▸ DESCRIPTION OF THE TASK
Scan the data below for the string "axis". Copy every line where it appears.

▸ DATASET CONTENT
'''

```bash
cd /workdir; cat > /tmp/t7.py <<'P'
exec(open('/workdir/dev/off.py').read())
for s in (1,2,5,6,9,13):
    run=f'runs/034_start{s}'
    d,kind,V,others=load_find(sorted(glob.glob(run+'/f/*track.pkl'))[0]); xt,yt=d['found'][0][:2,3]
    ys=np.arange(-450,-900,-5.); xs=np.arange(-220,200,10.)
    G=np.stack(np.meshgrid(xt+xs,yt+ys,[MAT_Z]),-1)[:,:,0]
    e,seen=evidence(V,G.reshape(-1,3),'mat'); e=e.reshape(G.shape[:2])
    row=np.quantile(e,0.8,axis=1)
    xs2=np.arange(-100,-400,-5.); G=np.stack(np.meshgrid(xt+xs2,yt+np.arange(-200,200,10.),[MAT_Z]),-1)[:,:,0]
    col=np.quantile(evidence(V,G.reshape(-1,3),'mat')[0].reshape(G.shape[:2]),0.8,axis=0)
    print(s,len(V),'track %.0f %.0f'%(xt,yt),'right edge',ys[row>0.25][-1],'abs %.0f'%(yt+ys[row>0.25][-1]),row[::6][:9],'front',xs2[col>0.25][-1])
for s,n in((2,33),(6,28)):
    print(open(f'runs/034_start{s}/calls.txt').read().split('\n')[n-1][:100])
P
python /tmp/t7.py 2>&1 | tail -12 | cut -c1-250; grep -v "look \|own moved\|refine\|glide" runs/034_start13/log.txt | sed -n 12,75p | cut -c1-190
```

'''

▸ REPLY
    row=np.quantile(e,0.8,axis=1)
    col=np.quantile(evidence(V,G.reshape(-1,3),'mat')[0].reshape(G.shape[:2]),0.8,axis=0)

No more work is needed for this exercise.